Visible en particulier sur les vélos urbains commercialisés par les fabricants allemands, le frein à rétropédalage est moins répandu en France qu’en Allemagne ou aux Pays-Bas. Cela renvoie en partie aux « cultures vélo » de chacun, mais s’explique surtout par la réglementation française, qui exige qu’un vélo soit doté de deux systèmes de freinage indépendants, un sur chaque roue (décret n°95-937 du 24 août 1995 relatif à la prévention des risques résultant de l’usage des bicyclettes). Par conséquent, en France, les vélos dotés d’un frein à rétropédalage sont toujours équipés d’un frein avant classique sur jante.

Principe de fonctionnement

Le frein à rétropédalage est à classer dans la catégorie des freins sur moyeux, comme les freins à disque ou les freins à tambour. Son fonctionnement le rapproche clairement du frein à tambour. Le mécanisme de freinage est aussi intégré à l’intérieur du moyeu arrière, et repose sur le même principe, avec des mâchoires qui pressent contre la paroi interne du moyeu à chaque sollicitation du frein, et font ralentir la roue.
Comme le frein à tambour, il présente un bras métallique fixé sur le cadre, mais n’utilise ni câble ni levier au guidon.
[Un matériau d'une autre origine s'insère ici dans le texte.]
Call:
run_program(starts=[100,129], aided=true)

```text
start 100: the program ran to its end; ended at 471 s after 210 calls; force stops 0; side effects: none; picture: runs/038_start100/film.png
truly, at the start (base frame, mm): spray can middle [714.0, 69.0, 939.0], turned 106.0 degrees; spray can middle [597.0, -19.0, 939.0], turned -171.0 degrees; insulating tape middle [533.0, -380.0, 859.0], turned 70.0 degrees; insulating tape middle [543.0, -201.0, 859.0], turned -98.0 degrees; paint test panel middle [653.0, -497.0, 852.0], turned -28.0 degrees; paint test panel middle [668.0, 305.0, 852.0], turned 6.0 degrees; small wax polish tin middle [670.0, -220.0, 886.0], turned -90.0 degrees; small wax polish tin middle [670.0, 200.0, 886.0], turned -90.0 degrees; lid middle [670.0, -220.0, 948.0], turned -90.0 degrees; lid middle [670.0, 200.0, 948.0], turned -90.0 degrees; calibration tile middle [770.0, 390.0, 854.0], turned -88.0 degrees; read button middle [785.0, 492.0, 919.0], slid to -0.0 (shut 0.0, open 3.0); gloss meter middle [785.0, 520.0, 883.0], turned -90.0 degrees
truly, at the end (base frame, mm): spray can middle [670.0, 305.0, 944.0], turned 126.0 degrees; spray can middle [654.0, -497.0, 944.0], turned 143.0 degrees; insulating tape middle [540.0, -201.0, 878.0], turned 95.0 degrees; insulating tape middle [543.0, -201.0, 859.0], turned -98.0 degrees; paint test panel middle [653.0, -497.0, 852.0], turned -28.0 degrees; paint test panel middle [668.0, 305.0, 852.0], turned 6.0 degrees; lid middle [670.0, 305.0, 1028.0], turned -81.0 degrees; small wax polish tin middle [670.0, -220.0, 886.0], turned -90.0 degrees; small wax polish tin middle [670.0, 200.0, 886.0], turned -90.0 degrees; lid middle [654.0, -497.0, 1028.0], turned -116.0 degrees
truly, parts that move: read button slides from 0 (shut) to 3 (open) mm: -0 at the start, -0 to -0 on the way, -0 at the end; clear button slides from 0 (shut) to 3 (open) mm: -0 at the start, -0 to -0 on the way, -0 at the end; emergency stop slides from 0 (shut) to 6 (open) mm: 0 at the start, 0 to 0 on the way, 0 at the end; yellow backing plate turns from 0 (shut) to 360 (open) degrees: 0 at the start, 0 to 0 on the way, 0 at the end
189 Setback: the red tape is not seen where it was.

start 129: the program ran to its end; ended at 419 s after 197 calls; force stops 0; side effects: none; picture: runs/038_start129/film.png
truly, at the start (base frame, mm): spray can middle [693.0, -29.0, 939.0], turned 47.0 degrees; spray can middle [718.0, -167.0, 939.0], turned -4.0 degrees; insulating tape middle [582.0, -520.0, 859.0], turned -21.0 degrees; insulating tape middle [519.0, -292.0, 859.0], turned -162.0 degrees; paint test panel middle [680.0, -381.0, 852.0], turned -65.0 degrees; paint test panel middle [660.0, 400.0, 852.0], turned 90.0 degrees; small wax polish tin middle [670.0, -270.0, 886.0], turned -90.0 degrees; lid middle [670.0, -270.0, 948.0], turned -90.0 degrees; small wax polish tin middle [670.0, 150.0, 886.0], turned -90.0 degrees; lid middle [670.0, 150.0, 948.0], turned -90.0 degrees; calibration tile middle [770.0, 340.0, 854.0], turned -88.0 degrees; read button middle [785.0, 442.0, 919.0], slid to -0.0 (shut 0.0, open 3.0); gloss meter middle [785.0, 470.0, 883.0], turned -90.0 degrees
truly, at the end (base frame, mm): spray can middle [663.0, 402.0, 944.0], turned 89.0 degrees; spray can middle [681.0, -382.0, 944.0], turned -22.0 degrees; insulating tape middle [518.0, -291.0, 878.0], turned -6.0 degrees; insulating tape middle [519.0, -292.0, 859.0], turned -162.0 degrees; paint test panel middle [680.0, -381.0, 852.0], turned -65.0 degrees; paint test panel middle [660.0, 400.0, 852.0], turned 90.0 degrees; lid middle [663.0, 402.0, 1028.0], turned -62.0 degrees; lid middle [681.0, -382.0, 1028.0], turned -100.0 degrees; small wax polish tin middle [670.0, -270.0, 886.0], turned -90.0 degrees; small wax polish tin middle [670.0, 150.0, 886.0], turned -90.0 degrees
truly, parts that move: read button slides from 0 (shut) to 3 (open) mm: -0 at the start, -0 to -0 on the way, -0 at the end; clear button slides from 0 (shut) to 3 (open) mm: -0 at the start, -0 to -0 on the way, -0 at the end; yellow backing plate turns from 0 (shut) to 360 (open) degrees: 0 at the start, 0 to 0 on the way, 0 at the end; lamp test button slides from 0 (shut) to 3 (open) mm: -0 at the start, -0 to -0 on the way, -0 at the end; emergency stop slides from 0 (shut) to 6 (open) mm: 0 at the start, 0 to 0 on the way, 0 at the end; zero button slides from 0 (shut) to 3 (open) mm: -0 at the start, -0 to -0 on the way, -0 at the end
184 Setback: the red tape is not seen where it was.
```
Le frein est directement actionné par le cycliste avec les pieds, en faisant très légèrement tourner le pédalier vers l’arrière.
On précise qu’un moyeu avec mécanisme de freinage par rétropédalage utilise un système de roue libre. Il se différencie ainsi très clairement des modèles à pignon fixe, où le mouvement du pignon est lié à celui du moyeu. Le cycliste peut donc arrêter de pédaler sans aucun problème, sans risquer de bloquer instantanément la roue arrière.
Enfin, si les premiers moyeux avec frein à rétropédalage étaient mono-vitesse, on en trouve aujourd’hui à plusieurs vitesses intégrées (jusqu’à 9 vitesses pour le moyeu Sram i-Motion 9). Aucun frein à rétropédalage n’est compatible avec les dérailleurs classiques.

Les avantages du frein à rétropédalage

Le frein à rétropédalage promet une longue durée de vie et règle tous les soucis mécaniques du cycliste avec son système de freinage ! Il n’a besoin d’aucun entretien régulier, puisque son mécanisme est protégé de l’usure à l’intérieur du moyeu et qu’il n’y a ni câble ni levier à régler. Il n’est pas exposé à la casse, aux infiltrations d’eau ou de boue, et reste efficace sous la pluie.

Comment gérer un frein à rétropédalage ?

Parce qu’il n’utilise pas de levier au guidon comme la plupart des freins de vélo, et s’actionne avec les pieds au niveau du pédalier, un frein à rétropédalage nécessite un certain temps d’adaptation pour un novice. Sa bonne maîtrise reste une question d’habitude, et la phase d’apprentissage peut réserver quelques petits pièges que l’on peut facilement éviter en anticipant au mieux les choses.
Il faut principalement savoir qu’après avoir actionné le frein, une fois la bicyclette arrêtée, il n’est pas possible de changer la position des manivelles/pédales. Sur des arrêts précipités ou par manque d’expérience du rétropédalage, le cycliste pourra ainsi retrouver ses manivelles à la verticale, qui rendront le redémarrage plus délicat, en particulier en montée, puisque le premier appui sur la pédale sera plus difficile à trouver ! On conseille donc d’anticiper au mieux les événements pour éviter cet écueil, en ralentissant à l’approche des points chauds (feux rouges, carrefours, changements de direction…), plutôt que de s’exposer au risque d’un arrêt précipité.
Enfin, pour les cyclistes urbains que se poseraient la question du ressenti du freinage, on précise qu’il est plutôt souple tout en restant puissant. Quant à son actionnement, il ne s’agit évidemment pas de « pédaler en arrière » mais d’appuyer très légèrement sur les pédales, dans le sens contraire du pédalage.
Comme tout frein arrière, le frein à rétropédalage peut provoquer le dérapage de la roue arrière, surtout s’il est sollicité dans la précipitation, avec force.